Friday, February 18, 2011

Moon maps


Yesterday we had a precious evening with clear skies and a beautiful (almost) full moon. I tried to photograph it but I couldn't figure out the right settings (zoom, aperture, shutter speed) to take pictures through my binoculars. My best result is much worse than what I could do with my previous pocket camera. So I hope to get better pictures in the future.

Because I could not take the easy route I was forced to take the classic route - by drawing what I saw through the binoculars. My cheap Minolta 10x50 is much better than any telescope Galileo ever had. But my eyes are probably worse and my drawing skills are abominable.
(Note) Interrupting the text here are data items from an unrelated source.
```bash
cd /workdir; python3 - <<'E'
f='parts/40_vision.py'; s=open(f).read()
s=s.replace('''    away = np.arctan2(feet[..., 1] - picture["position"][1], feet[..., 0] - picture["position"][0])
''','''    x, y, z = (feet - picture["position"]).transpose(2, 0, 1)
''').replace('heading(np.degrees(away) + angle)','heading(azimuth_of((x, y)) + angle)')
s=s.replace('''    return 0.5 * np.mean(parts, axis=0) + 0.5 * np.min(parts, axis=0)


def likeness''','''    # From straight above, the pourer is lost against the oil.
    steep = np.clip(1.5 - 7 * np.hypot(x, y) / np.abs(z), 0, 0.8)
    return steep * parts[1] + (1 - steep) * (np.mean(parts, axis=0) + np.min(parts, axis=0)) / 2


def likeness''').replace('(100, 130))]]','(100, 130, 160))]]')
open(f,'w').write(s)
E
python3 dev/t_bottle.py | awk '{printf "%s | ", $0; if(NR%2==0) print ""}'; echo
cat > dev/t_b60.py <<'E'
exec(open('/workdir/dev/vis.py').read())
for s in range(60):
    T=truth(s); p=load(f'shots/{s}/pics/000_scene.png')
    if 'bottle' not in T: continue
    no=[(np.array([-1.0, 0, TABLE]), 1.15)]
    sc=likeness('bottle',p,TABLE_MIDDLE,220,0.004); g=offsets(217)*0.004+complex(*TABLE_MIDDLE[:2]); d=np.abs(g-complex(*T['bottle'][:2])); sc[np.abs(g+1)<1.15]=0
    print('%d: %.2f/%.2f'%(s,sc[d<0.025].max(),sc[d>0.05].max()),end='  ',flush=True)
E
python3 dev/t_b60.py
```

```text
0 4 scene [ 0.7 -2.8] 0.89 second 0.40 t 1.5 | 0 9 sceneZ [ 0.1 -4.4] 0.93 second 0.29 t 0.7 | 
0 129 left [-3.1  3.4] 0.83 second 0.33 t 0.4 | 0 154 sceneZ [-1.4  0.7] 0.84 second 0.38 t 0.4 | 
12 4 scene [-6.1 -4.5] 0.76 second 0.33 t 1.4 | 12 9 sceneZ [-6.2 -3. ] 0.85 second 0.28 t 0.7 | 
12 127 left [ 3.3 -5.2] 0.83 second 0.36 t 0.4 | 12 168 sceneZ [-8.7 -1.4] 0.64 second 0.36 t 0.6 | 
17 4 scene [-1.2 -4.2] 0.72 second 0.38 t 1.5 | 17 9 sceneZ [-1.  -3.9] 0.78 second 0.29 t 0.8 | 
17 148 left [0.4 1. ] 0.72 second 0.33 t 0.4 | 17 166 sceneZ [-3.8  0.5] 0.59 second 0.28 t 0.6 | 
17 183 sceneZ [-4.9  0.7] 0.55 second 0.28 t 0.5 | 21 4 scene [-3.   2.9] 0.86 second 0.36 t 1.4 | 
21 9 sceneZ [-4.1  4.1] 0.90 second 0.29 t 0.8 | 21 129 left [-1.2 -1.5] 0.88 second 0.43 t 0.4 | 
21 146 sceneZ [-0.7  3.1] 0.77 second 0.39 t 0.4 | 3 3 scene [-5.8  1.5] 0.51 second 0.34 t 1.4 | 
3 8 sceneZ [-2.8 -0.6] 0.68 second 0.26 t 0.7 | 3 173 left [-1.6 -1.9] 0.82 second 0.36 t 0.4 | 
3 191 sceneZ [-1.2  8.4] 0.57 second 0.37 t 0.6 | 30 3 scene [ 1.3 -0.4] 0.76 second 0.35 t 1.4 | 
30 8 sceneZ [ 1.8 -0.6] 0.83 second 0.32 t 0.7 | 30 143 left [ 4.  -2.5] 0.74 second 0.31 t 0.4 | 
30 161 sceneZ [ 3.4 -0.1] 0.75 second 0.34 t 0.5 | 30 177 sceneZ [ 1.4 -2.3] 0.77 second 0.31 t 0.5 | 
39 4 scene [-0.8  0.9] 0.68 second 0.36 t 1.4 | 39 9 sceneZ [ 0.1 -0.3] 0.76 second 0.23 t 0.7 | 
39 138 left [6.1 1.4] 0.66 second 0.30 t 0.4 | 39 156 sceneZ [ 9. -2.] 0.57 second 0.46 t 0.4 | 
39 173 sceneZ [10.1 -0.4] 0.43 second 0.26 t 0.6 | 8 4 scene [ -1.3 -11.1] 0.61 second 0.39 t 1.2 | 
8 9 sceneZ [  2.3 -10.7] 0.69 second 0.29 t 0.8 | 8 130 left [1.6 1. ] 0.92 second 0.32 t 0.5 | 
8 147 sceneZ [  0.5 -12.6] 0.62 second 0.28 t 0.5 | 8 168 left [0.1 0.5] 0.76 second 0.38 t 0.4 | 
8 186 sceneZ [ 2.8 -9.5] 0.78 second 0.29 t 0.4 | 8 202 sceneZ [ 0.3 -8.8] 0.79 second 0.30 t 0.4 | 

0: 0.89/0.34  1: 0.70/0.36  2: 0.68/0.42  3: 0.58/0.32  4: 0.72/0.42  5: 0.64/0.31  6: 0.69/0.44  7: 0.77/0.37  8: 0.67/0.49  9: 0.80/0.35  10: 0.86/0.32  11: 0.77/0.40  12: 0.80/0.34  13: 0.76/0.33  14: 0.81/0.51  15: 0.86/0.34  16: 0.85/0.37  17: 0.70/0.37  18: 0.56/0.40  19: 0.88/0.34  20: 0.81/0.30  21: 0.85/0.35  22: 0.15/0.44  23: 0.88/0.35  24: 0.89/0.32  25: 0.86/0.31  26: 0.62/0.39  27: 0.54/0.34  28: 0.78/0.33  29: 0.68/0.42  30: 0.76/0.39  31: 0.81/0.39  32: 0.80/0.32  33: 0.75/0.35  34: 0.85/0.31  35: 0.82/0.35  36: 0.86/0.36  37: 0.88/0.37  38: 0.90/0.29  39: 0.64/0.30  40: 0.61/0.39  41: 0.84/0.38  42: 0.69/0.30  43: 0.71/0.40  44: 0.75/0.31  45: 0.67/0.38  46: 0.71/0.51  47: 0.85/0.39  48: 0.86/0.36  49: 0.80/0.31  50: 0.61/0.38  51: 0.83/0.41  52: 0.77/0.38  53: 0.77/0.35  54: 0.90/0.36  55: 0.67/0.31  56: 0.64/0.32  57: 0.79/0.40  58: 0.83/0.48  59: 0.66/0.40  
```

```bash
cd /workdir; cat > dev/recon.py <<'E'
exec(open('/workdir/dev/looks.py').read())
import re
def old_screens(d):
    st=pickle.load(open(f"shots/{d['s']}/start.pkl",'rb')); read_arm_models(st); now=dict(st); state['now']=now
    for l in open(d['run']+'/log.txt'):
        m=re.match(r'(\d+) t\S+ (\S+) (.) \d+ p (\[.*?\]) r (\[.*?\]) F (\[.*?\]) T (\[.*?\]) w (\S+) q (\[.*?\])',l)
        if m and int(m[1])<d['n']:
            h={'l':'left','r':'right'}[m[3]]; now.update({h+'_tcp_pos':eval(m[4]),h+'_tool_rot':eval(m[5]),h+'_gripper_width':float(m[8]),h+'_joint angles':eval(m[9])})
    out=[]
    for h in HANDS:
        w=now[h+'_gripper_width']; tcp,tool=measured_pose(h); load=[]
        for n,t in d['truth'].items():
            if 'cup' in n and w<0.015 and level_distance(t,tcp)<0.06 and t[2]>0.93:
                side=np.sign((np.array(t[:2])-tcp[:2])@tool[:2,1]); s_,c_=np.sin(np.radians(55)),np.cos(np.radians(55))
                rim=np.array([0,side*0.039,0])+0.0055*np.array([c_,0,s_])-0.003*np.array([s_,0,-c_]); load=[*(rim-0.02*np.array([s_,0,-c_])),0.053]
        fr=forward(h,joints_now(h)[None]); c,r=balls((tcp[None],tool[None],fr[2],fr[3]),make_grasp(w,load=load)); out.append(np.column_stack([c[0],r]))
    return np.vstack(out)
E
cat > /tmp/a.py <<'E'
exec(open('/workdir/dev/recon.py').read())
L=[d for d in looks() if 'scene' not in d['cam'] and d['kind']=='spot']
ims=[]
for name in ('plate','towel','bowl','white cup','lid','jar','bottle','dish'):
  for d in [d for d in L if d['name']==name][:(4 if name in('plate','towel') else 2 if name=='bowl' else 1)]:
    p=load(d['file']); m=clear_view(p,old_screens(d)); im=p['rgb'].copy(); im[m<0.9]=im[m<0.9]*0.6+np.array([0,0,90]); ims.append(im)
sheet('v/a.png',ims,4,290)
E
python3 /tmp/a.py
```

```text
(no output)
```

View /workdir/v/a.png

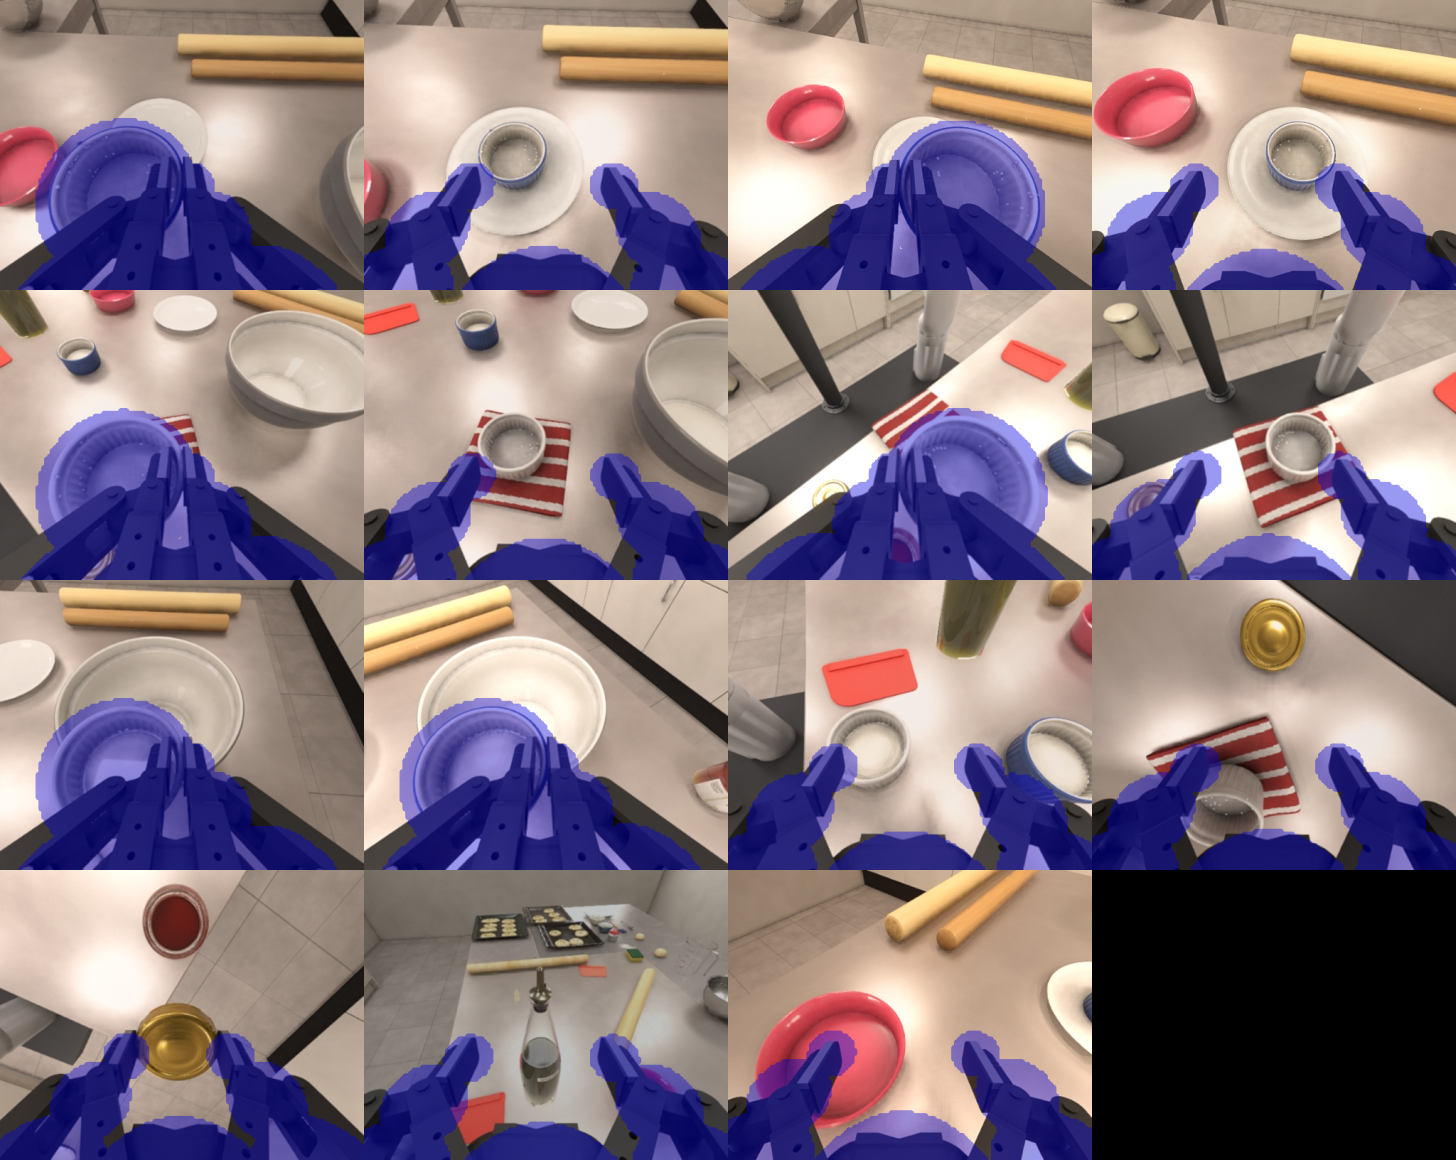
It is not easy. The bright moon is blindingly bright through binoculars. The eyes need time to adapt to the darkness so you can see the page and the pencil lines in the darkness. And drawing to scale - the first time in my life - is frustrating. But the results are encouraging. Using a moon map I can recognize most landmarks that I drew.

The minimum size that I can draw reliably seems is 110 km for Gassendi crater. I don't trust myself in naming Manilius crater correctly, that one is 39 km in diameter. From the lunar mare I missed Nubium, Procellarum and Vaporum. Now compare this with Galileo Galilei. His moon map looks like this:


Much better draughtsmanship - I guess anyone could draw better in these times before photography - and more detail.

But even this pales in comparison with the drawings that I found in a second hand book at the Rotterdam book market. The theories in this book are interesting, but are completely discredited by modern science - there are no volcanoes, no atmosphere, (almost) no water and no lifeforms on the moon. But the drawings are superb and I wonder how the author did it.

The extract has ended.